橋本健二の居酒屋考現学

2016-06-18

classingkenji2016-06-18

[]「鉄鍋キッチン ロティット」

今日は、近所のフレンチへ。フレンチといっても、鉄鍋を使った料理がメインで、まあ家庭料理だろう。

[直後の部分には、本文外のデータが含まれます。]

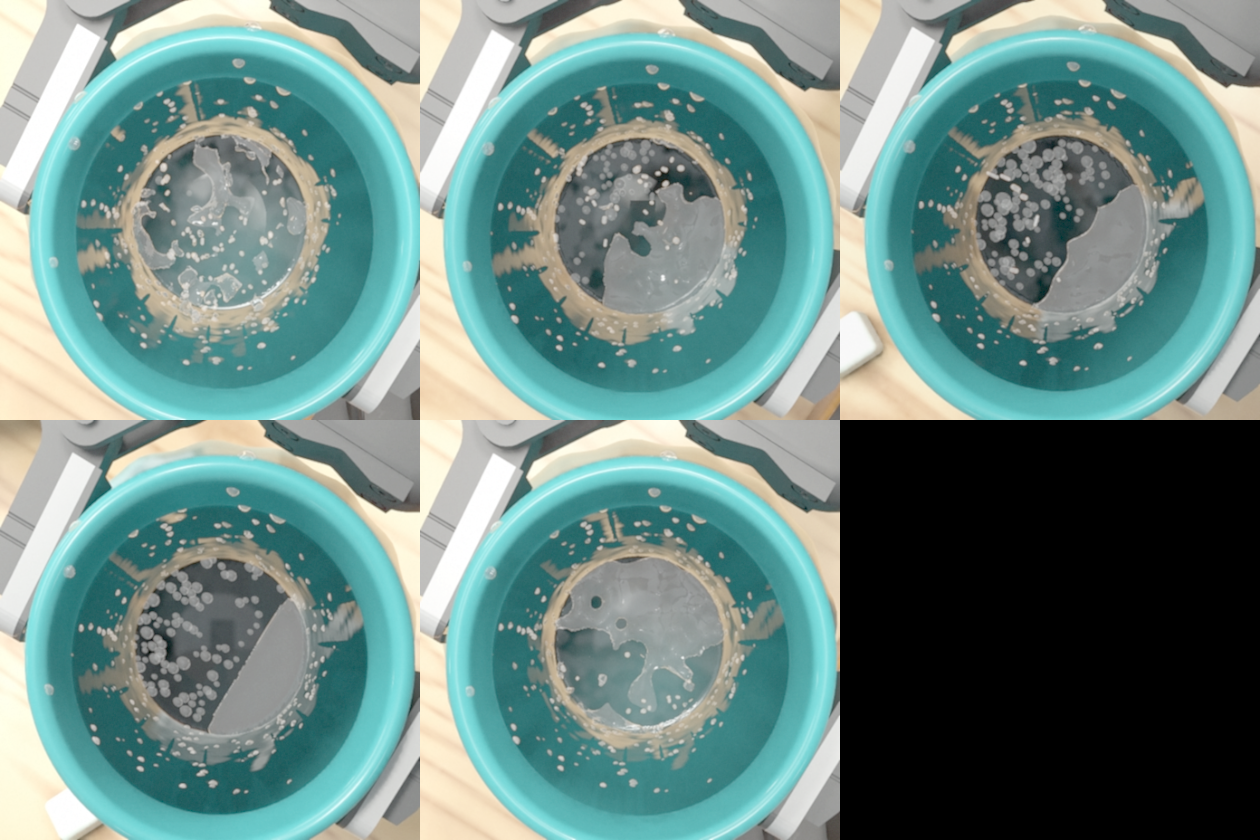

鴨肉と豚肉田舎風パテ(八八〇円)は、稠密テクスチュアで濃厚な味。ホタテトリュフスフレオムレツ一二〇〇円)は、トリュフ香りが素晴らしいが、トリュフが均一に分散していないので、場所によってずいぶん味が違う。お勧めらしい牛ハラミマッシュポテト鉄板ステーキ(一八六〇円)は、まあ普通の味。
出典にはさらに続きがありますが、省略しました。